Serangan yang dilakukan Amerika Serikat (AS) dan Israel ke Iran pada Sabtu (28/2) pagi waktu setempat tidaklah tindakan impulsif, melainkan hasil dari negosiasi intens antara Departemen Pertahanan/Perang AS (DoD) dengan perusahaan kecerdasan buatan (AI) Anthropic. Anthropic sebelumnya telah mendapat kontrak senilai US$200 juta dari DoD pada 2025 untuk menyediakan tool AI untuk kebutuhan militer. Namun, ketika negosiasi antara keduanya tidak membuahkan hasil, Presiden AS Donald Trump memerintahkan lembaga-lembaga federal untuk menghentikan penggunaan tool AI Anthropic, yang kemudian menyatukan kekuatan dengan Israel untuk menyerang Iran.

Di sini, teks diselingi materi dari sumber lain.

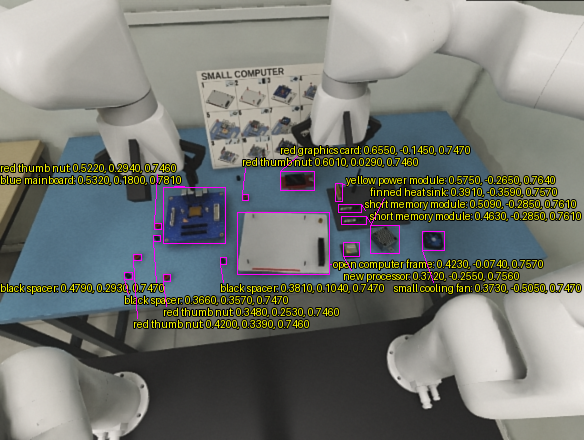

Anthropic menegaskan penolakan terhadap penggunaan tool AI-nya untuk pembuatan senjata militer otomatis, serta memata-matai masyarakat AS. Sebaliknya, OpenAI, pesaing Anthropic, telah menyetujui penggunaan “semua yang sah” dari perangkat AI mereka untuk militer tanpa batasan etika yang diterapkan oleh Anthropic. Meskipun Trump melarang penggunaan Anthropic belum lama ini, serangan ke Iran terus menggunakan tool AI Anthropic untuk penilaian intelijen dan operasi militer AS.

Pentingnya regulasi yang rinci terkait pemanfaatan teknologi AI dalam konteks militer menjadi sorotan di tengah perkembangan AI dalam perang modern. Berbagai negara termasuk AS, NATO, dan Inggris telah merumuskan prinsip-prinsip untuk penggunaan AI yang bertanggung jawab, adil, dan dapat diatur. Meski demikian, pemerintahan Trump yang lebih condong pada pengurangan regulasi teknologi menandai kemunduran dari inisiatif regulasi yang pernah diupayakan.

Ketakutan akan penggunaan AI dalam militer yang tidak etis dan otonom telah menjadi isu global yang membutuhkan kerja sama antara negara-negara dan perusahaan teknologi. Keberpihakan beberapa pihak terhadap pemerintahan Trump dan sikap yang terbuka terhadap penggunaan AI dalam militer tanpa batasan etika menimbulkan pertanyaan serius terkait dampaknya terhadap demokrasi dan norma-norma internasional. Jelasnya, pentingnya transparansi, pertanggungjawaban, dan regulasi yang tepat dalam pemanfaatan teknologi AI militer merupakan kunci untuk memastikan penggunaannya yang etis dan aman sesuai dengan prinsip-prinsip demokrasi.